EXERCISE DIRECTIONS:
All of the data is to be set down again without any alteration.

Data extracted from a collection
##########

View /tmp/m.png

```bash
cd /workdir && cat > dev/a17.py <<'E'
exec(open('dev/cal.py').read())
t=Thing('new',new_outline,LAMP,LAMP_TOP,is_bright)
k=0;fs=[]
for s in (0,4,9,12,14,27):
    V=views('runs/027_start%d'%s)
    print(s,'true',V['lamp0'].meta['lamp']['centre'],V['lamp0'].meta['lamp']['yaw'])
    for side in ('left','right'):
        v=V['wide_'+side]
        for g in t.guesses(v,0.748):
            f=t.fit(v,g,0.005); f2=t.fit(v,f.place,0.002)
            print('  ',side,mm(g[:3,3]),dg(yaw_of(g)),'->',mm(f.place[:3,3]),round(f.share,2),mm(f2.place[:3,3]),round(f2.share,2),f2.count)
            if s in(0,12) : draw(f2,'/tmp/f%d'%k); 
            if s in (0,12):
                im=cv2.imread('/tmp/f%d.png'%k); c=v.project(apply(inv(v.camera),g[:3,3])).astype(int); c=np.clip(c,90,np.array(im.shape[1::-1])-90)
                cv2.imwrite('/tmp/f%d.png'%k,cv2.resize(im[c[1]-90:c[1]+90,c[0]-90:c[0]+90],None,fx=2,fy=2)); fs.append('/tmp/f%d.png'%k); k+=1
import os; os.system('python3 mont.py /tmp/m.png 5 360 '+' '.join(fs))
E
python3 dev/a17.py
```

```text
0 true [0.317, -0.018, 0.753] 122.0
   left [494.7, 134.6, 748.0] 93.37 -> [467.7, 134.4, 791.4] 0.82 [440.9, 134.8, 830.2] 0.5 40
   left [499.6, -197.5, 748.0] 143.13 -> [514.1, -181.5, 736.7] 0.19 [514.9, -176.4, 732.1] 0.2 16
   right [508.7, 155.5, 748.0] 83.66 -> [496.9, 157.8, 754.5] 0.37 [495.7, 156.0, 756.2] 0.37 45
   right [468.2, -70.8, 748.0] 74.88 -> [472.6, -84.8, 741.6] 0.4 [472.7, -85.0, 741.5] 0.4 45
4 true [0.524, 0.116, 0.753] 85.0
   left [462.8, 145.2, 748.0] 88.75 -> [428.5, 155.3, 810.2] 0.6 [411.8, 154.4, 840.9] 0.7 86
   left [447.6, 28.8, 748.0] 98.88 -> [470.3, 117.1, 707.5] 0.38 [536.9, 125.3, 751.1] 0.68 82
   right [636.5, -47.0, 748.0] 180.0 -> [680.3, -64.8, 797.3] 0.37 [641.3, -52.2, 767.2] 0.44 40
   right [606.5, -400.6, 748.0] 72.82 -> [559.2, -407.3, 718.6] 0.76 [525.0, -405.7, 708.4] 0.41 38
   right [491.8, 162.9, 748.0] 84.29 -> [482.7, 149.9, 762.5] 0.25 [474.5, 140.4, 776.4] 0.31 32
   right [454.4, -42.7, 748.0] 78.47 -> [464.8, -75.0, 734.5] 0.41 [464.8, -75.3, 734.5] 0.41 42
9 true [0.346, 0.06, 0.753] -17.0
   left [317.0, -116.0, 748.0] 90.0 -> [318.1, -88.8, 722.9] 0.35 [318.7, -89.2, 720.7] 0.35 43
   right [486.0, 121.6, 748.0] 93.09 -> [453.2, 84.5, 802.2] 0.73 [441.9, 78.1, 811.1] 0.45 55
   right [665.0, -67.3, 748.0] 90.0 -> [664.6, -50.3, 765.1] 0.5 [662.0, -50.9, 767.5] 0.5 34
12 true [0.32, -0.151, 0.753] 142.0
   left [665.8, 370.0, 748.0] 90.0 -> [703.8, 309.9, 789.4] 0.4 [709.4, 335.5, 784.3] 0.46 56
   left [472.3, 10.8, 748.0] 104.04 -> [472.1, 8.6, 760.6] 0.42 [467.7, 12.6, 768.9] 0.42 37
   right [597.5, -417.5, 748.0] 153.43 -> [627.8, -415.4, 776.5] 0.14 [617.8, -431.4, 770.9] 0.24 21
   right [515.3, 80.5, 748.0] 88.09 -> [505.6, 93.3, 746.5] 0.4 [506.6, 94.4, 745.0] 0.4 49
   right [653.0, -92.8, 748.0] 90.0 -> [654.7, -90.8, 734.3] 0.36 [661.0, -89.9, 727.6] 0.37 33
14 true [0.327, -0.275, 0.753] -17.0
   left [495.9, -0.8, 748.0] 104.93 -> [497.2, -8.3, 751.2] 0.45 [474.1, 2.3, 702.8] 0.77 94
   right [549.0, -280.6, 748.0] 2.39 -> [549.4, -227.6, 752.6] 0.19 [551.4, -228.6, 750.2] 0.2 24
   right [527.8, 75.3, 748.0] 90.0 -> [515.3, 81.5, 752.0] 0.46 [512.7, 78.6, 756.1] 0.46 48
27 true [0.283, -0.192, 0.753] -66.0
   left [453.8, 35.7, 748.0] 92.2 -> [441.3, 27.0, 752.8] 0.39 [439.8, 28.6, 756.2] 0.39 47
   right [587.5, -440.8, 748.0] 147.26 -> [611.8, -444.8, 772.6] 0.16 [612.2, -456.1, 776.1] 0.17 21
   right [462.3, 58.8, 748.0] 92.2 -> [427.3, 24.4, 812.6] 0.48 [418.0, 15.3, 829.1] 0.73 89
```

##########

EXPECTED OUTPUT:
View /tmp/m.png

```bash
cd /workdir && cat > dev/a17.py <<'E'
exec(open('dev/cal.py').read())
t=Thing('new',new_outline,LAMP,LAMP_TOP,is_bright)
k=0;fs=[]
for s in (0,4,9,12,14,27):
    V=views('runs/027_start%d'%s)
    print(s,'true',V['lamp0'].meta['lamp']['centre'],V['lamp0'].meta['lamp']['yaw'])
    for side in ('left','right'):
        v=V['wide_'+side]
        for g in t.guesses(v,0.748):
            f=t.fit(v,g,0.005); f2=t.fit(v,f.place,0.002)
            print('  ',side,mm(g[:3,3]),dg(yaw_of(g)),'->',mm(f.place[:3,3]),round(f.share,2),mm(f2.place[:3,3]),round(f2.share,2),f2.count)
            if s in(0,12) : draw(f2,'/tmp/f%d'%k); 
            if s in (0,12):
                im=cv2.imread('/tmp/f%d.png'%k); c=v.project(apply(inv(v.camera),g[:3,3])).astype(int); c=np.clip(c,90,np.array(im.shape[1::-1])-90)
                cv2.imwrite('/tmp/f%d.png'%k,cv2.resize(im[c[1]-90:c[1]+90,c[0]-90:c[0]+90],None,fx=2,fy=2)); fs.append('/tmp/f%d.png'%k); k+=1
import os; os.system('python3 mont.py /tmp/m.png 5 360 '+' '.join(fs))
E
python3 dev/a17.py
```

```text
0 true [0.317, -0.018, 0.753] 122.0
   left [494.7, 134.6, 748.0] 93.37 -> [467.7, 134.4, 791.4] 0.82 [440.9, 134.8, 830.2] 0.5 40
   left [499.6, -197.5, 748.0] 143.13 -> [514.1, -181.5, 736.7] 0.19 [514.9, -176.4, 732.1] 0.2 16
   right [508.7, 155.5, 748.0] 83.66 -> [496.9, 157.8, 754.5] 0.37 [495.7, 156.0, 756.2] 0.37 45
   right [468.2, -70.8, 748.0] 74.88 -> [472.6, -84.8, 741.6] 0.4 [472.7, -85.0, 741.5] 0.4 45
4 true [0.524, 0.116, 0.753] 85.0
   left [462.8, 145.2, 748.0] 88.75 -> [428.5, 155.3, 810.2] 0.6 [411.8, 154.4, 840.9] 0.7 86
   left [447.6, 28.8, 748.0] 98.88 -> [470.3, 117.1, 707.5] 0.38 [536.9, 125.3, 751.1] 0.68 82
   right [636.5, -47.0, 748.0] 180.0 -> [680.3, -64.8, 797.3] 0.37 [641.3, -52.2, 767.2] 0.44 40
   right [606.5, -400.6, 748.0] 72.82 -> [559.2, -407.3, 718.6] 0.76 [525.0, -405.7, 708.4] 0.41 38
   right [491.8, 162.9, 748.0] 84.29 -> [482.7, 149.9, 762.5] 0.25 [474.5, 140.4, 776.4] 0.31 32
   right [454.4, -42.7, 748.0] 78.47 -> [464.8, -75.0, 734.5] 0.41 [464.8, -75.3, 734.5] 0.41 42
9 true [0.346, 0.06, 0.753] -17.0
   left [317.0, -116.0, 748.0] 90.0 -> [318.1, -88.8, 722.9] 0.35 [318.7, -89.2, 720.7] 0.35 43
   right [486.0, 121.6, 748.0] 93.09 -> [453.2, 84.5, 802.2] 0.73 [441.9, 78.1, 811.1] 0.45 55
   right [665.0, -67.3, 748.0] 90.0 -> [664.6, -50.3, 765.1] 0.5 [662.0, -50.9, 767.5] 0.5 34
12 true [0.32, -0.151, 0.753] 142.0
   left [665.8, 370.0, 748.0] 90.0 -> [703.8, 309.9, 789.4] 0.4 [709.4, 335.5, 784.3] 0.46 56
   left [472.3, 10.8, 748.0] 104.04 -> [472.1, 8.6, 760.6] 0.42 [467.7, 12.6, 768.9] 0.42 37
   right [597.5, -417.5, 748.0] 153.43 -> [627.8, -415.4, 776.5] 0.14 [617.8, -431.4, 770.9] 0.24 21
   right [515.3, 80.5, 748.0] 88.09 -> [505.6, 93.3, 746.5] 0.4 [506.6, 94.4, 745.0] 0.4 49
   right [653.0, -92.8, 748.0] 90.0 -> [654.7, -90.8, 734.3] 0.36 [661.0, -89.9, 727.6] 0.37 33
14 true [0.327, -0.275, 0.753] -17.0
   left [495.9, -0.8, 748.0] 104.93 -> [497.2, -8.3, 751.2] 0.45 [474.1, 2.3, 702.8] 0.77 94
   right [549.0, -280.6, 748.0] 2.39 -> [549.4, -227.6, 752.6] 0.19 [551.4, -228.6, 750.2] 0.2 24
   right [527.8, 75.3, 748.0] 90.0 -> [515.3, 81.5, 752.0] 0.46 [512.7, 78.6, 756.1] 0.46 48
27 true [0.283, -0.192, 0.753] -66.0
   left [453.8, 35.7, 748.0] 92.2 -> [441.3, 27.0, 752.8] 0.39 [439.8, 28.6, 756.2] 0.39 47
   right [587.5, -440.8, 748.0] 147.26 -> [611.8, -444.8, 772.6] 0.16 [612.2, -456.1, 776.1] 0.17 21
   right [462.3, 58.8, 748.0] 92.2 -> [427.3, 24.4, 812.6] 0.48 [418.0, 15.3, 829.1] 0.73 89
```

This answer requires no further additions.